The family kept in touch with the brothers over the years.

“Many of those teens, who then became adults, made Aliyah to Israel,” Lee Senderowitsch said. “Yair was like a brother to us.”

The wall where Free Gaza was spray-painted has since been painted over outside Nana’s Kitchen in Narberth.
(Photo by Jarrad Saffren)

Yair Horn joined the Israel Defense Forces and settled in Kibbutz Nir Oz in the south of Israel. Kibbutz Nir Oz was attacked by Hamas on Oct. 7.

“The last we heard of them was with the second release of women and children in November,” Lee said. “Some of the girls who were hostages said that they saw them.”

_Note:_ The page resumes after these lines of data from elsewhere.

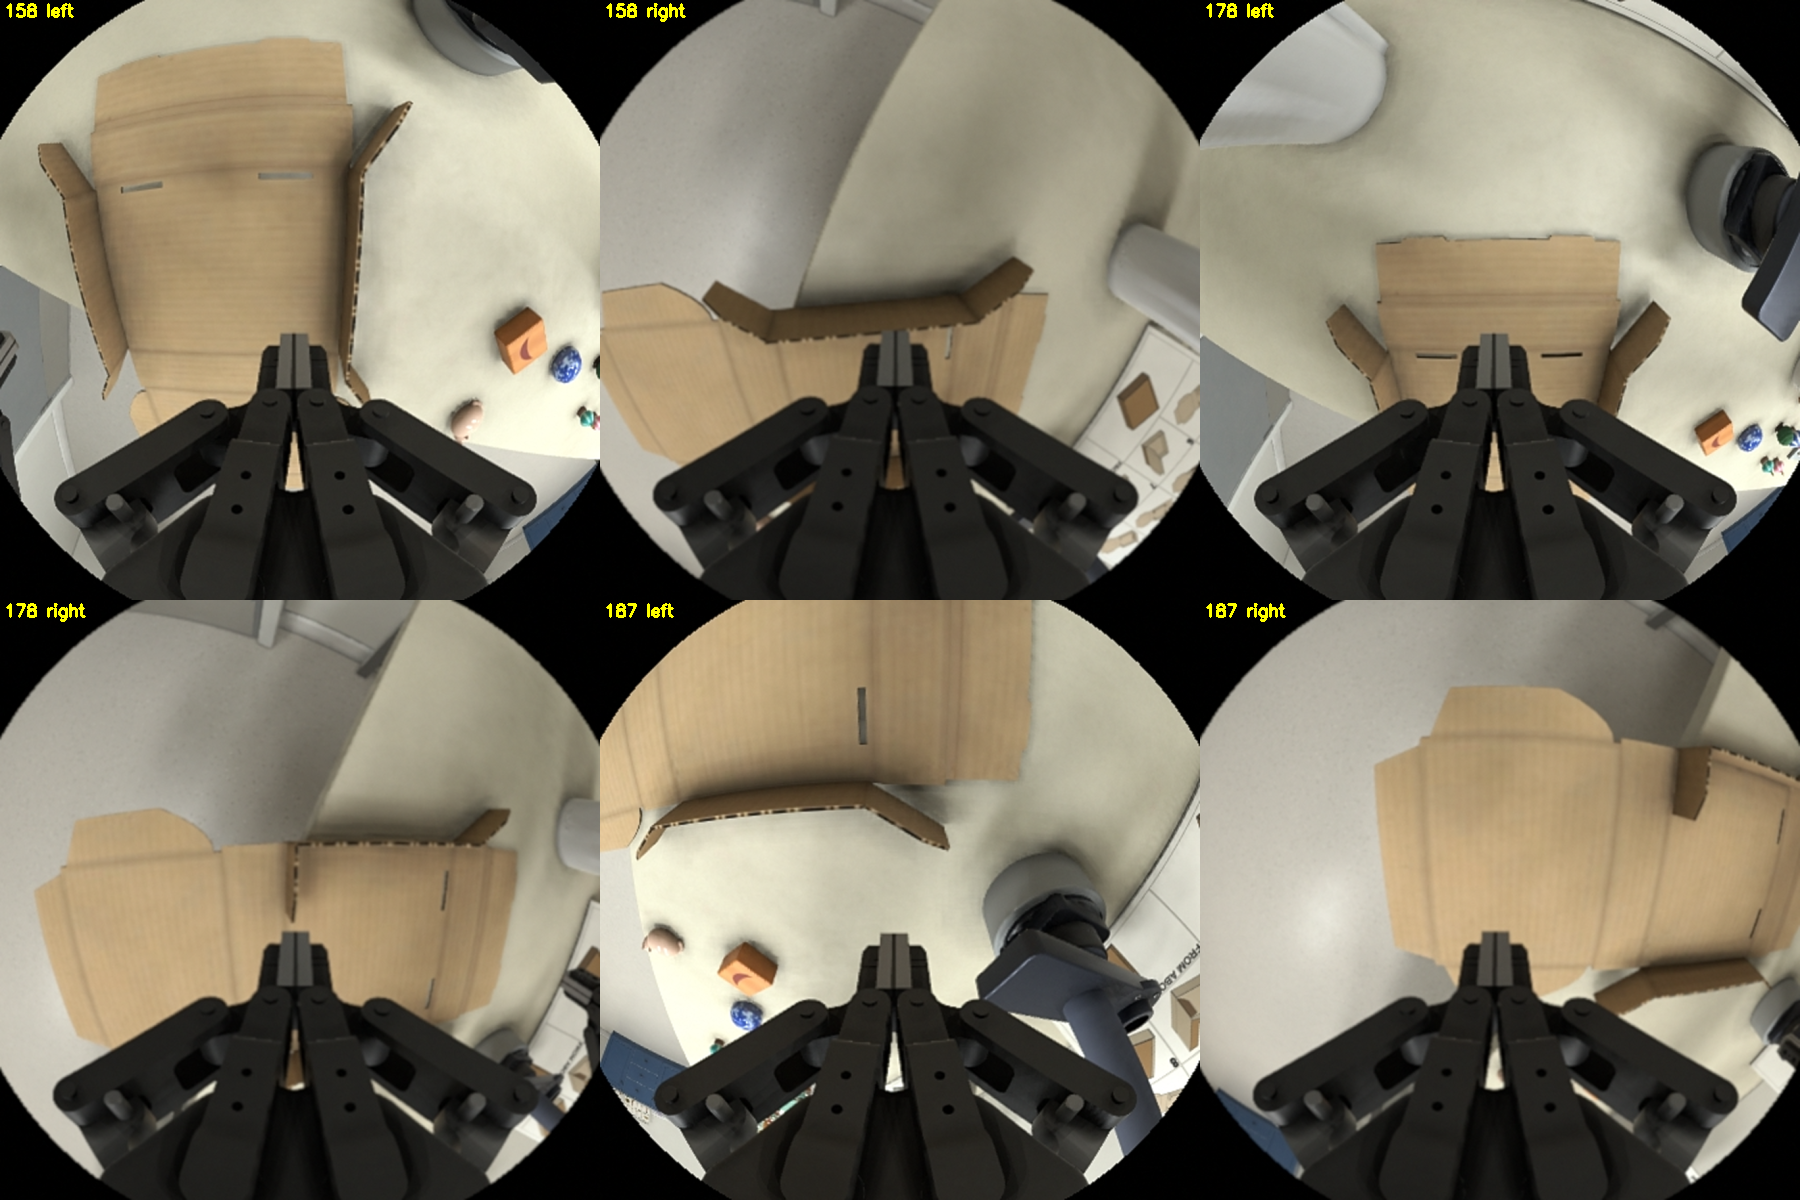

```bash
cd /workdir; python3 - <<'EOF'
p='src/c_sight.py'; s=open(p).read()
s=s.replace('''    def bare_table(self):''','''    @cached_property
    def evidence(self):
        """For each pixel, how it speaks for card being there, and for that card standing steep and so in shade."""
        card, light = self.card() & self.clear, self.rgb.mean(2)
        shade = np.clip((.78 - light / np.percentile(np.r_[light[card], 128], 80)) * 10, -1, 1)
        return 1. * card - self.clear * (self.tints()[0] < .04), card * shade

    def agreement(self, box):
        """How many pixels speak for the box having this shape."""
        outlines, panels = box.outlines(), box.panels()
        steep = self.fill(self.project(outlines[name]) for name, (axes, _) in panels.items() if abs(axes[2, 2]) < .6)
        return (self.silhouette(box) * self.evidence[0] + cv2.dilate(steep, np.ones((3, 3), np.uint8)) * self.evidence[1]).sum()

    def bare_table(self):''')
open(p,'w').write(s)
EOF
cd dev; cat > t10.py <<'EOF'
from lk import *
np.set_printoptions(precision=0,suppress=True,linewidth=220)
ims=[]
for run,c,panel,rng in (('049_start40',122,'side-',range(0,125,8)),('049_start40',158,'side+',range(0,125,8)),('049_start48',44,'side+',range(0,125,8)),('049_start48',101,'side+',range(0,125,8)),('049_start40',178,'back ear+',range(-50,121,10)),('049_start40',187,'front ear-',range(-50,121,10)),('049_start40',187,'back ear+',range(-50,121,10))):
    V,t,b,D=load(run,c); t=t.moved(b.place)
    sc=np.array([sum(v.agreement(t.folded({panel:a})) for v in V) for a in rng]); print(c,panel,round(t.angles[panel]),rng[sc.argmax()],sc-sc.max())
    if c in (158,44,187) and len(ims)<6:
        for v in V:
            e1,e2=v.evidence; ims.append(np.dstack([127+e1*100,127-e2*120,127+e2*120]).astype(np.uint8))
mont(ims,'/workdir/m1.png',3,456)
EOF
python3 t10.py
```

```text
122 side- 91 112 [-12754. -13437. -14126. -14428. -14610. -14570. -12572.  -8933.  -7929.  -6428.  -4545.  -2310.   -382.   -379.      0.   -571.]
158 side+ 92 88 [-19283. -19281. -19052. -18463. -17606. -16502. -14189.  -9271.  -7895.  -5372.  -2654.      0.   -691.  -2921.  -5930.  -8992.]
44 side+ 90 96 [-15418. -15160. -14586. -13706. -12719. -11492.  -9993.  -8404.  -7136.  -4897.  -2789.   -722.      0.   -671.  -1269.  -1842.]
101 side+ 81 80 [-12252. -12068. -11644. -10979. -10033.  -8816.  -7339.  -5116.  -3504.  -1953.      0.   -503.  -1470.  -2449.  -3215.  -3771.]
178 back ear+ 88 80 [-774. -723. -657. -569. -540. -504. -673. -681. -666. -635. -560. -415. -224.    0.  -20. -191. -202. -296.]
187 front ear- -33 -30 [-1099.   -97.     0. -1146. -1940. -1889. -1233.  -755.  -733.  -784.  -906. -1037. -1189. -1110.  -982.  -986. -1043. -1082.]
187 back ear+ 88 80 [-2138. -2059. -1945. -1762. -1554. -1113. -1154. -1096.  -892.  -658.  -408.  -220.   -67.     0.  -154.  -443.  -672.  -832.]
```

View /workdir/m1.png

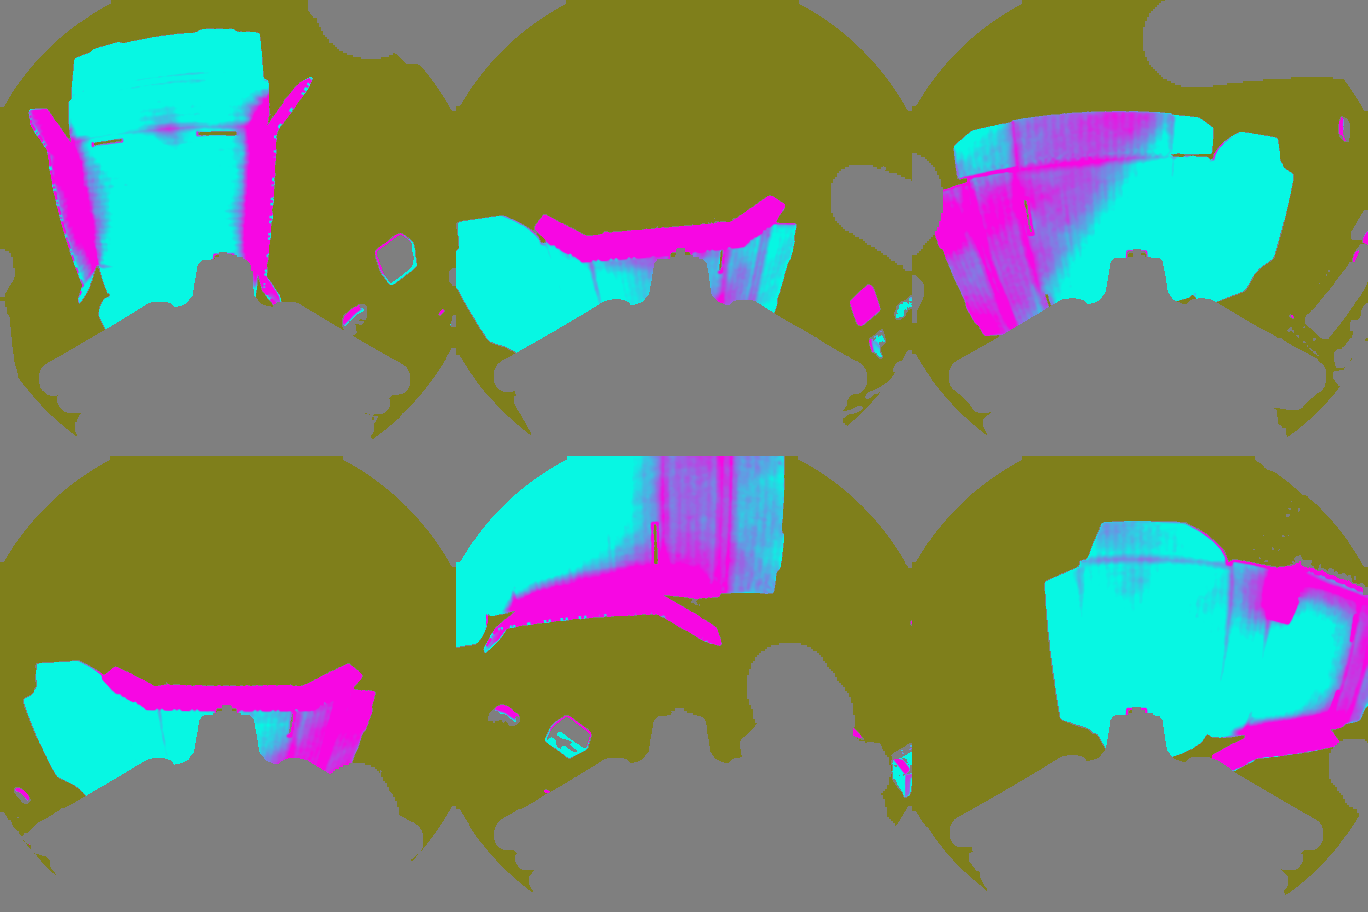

The Senderowitsch family opened Nana’s in 2012 in the Kaiserman JCC in Wynnewood. Its initial purpose was to feed the kids at Camp Kef, but “people loved it,” Lee Senderowitsch said. Maxi Senderowitsch, an irrigation engineer by trade, connected piping and cables from the JCC into the corner where Nana’s would open.

Over the next few years, the business grew large enough to need its own location, according to Lee Senderowitsch.

“That’s where we are now,” she said.

And that’s where they will be.

“It only makes my identity stronger,” Lee Senderowitsch said of the incident.